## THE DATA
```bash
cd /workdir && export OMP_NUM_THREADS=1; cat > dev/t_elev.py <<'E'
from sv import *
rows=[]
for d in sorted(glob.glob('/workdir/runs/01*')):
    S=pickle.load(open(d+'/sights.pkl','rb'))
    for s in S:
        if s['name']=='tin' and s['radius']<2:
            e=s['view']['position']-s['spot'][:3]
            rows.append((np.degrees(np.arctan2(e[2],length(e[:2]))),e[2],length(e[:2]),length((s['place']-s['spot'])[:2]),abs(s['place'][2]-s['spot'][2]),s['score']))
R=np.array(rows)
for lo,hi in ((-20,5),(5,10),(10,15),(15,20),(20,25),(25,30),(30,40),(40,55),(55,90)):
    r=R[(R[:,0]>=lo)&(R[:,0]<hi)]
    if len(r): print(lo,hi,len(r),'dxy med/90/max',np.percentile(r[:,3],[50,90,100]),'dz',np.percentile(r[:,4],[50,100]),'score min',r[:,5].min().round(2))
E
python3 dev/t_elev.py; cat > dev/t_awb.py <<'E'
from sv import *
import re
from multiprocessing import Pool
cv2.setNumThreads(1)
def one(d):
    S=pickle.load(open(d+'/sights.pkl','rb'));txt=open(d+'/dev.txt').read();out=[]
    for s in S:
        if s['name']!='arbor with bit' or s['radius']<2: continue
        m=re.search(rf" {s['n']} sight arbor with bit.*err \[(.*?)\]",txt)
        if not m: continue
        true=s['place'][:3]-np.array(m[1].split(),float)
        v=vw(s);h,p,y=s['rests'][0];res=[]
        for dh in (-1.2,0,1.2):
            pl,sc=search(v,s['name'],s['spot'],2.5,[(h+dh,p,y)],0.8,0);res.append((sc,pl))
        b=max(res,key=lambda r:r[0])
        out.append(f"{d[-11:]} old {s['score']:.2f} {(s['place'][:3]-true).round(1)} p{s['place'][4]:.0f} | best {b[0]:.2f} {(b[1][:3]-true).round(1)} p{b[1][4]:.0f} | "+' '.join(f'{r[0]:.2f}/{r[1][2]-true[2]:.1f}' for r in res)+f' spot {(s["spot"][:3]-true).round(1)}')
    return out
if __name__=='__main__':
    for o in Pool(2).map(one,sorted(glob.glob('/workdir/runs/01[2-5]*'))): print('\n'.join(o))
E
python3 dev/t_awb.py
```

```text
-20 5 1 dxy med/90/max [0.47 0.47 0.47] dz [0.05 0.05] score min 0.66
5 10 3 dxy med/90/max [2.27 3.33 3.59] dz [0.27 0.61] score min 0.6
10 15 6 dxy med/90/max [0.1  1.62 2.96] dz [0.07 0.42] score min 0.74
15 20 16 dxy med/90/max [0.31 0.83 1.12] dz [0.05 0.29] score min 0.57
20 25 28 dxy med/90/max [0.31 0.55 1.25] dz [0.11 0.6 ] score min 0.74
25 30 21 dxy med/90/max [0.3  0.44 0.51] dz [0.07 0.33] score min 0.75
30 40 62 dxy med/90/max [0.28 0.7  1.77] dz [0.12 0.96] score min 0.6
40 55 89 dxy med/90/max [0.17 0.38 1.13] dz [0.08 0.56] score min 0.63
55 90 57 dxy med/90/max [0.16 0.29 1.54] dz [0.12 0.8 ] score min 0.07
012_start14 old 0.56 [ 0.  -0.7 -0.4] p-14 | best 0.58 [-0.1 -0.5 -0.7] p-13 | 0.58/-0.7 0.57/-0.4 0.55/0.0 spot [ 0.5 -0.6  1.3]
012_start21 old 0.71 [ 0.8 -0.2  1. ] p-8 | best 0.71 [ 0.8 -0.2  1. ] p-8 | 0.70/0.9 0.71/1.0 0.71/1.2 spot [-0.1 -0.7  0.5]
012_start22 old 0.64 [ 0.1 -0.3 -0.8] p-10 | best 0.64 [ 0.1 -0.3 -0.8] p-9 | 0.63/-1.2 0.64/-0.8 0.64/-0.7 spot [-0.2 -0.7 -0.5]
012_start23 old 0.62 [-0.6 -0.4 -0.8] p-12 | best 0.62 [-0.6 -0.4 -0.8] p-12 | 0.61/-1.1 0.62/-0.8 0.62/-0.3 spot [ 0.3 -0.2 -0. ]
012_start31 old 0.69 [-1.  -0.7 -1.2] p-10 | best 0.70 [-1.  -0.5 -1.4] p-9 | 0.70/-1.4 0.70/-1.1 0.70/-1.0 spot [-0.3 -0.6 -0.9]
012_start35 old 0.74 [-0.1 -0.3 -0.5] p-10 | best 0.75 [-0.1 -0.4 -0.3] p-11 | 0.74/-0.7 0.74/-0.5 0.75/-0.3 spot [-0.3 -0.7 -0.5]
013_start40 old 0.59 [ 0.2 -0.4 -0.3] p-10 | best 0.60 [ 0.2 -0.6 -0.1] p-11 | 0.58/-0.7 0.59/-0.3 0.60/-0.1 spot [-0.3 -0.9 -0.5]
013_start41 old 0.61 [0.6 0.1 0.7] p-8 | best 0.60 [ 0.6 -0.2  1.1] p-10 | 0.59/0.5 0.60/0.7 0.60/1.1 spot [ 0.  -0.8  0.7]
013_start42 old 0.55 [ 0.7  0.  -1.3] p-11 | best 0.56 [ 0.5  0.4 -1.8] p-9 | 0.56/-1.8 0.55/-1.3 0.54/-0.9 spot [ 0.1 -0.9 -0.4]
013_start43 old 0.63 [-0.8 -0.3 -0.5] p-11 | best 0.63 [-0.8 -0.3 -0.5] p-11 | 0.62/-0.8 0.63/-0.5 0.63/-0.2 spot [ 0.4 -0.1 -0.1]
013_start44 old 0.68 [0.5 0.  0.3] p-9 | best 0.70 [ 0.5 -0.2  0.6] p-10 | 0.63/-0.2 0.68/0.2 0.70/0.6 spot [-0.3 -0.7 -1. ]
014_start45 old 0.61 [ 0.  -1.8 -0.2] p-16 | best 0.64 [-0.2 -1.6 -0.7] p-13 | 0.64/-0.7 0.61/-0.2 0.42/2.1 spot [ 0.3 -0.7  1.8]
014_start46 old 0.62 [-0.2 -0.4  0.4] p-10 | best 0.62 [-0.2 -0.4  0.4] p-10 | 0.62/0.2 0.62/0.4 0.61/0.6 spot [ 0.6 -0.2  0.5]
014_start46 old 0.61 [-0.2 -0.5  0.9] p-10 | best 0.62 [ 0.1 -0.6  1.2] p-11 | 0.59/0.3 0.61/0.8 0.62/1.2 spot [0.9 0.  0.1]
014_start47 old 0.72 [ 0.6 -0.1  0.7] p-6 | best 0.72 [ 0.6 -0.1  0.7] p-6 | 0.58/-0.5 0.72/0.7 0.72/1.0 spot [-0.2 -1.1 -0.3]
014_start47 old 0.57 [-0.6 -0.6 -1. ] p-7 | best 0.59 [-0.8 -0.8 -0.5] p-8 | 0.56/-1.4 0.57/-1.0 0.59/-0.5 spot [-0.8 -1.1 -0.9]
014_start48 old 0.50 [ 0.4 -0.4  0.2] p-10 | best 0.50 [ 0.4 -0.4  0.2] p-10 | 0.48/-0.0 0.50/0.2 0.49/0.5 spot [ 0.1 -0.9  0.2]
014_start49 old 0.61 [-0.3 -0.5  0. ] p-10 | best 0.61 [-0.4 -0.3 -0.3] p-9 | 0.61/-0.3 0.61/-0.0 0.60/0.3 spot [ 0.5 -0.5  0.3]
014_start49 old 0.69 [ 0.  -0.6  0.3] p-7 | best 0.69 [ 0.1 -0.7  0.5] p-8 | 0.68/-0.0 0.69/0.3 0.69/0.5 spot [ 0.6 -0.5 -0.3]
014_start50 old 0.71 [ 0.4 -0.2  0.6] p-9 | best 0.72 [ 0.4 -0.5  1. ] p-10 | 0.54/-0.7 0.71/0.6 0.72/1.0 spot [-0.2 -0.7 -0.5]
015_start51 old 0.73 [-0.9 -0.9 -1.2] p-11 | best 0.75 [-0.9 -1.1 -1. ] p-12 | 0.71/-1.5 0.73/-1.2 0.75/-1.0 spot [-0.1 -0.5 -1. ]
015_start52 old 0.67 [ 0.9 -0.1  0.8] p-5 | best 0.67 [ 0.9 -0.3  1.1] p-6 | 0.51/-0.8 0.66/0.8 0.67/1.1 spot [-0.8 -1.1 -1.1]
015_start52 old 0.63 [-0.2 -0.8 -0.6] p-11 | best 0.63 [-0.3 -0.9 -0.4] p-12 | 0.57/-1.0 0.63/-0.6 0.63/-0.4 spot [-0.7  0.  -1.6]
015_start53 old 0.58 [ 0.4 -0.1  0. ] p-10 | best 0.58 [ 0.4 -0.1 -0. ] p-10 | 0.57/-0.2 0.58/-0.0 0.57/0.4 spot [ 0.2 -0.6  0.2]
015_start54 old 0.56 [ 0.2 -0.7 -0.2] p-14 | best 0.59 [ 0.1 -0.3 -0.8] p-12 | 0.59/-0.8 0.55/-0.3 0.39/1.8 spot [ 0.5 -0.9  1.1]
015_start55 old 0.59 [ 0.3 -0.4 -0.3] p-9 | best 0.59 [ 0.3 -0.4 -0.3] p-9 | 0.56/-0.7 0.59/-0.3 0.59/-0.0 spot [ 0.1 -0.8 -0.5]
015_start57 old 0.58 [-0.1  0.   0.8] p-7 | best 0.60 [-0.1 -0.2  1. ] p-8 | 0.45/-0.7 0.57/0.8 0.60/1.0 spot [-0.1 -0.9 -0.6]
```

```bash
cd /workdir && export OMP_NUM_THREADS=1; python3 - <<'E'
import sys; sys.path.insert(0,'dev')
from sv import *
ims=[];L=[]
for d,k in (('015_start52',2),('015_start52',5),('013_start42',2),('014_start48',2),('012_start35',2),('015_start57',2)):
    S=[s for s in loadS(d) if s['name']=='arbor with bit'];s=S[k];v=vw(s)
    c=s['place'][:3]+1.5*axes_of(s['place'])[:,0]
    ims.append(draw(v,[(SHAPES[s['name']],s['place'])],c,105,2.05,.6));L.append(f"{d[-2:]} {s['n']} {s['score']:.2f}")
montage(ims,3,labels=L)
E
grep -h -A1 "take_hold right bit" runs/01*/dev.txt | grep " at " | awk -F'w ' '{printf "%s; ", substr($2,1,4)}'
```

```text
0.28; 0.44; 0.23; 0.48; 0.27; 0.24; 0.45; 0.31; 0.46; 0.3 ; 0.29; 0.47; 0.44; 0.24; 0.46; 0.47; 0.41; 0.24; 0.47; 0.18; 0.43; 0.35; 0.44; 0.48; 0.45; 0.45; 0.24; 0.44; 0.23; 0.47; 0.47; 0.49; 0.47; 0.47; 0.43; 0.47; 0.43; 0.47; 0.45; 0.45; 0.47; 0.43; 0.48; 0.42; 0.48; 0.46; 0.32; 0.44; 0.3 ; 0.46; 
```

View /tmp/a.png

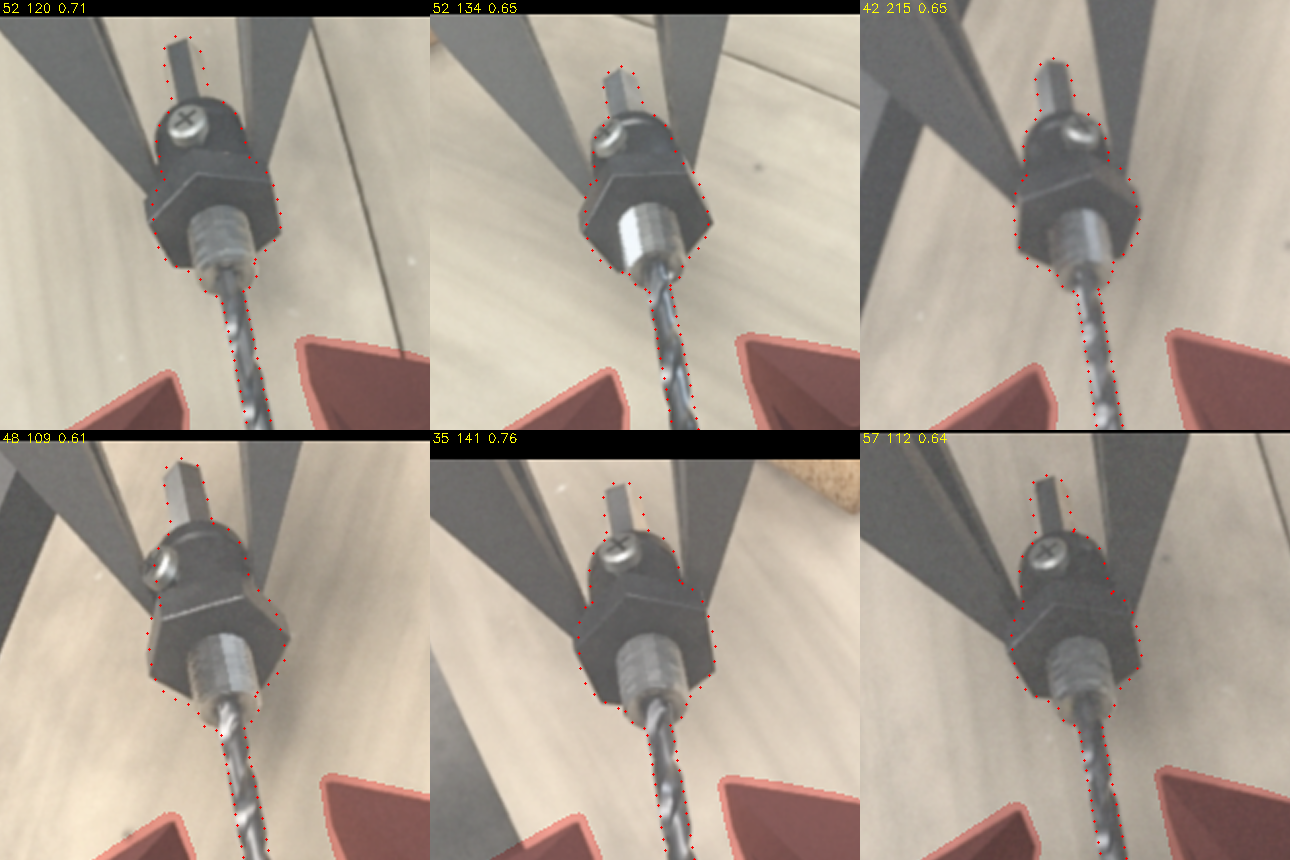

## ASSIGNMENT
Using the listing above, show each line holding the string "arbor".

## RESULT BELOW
        if s['name']!='arbor with bit' or s['radius']<2: continue
        m=re.search(rf" {s['n']} sight arbor with bit.*err \[(.*?)\]",txt)
    S=[s for s in loadS(d) if s['name']=='arbor with bit'];s=S[k];v=vw(s)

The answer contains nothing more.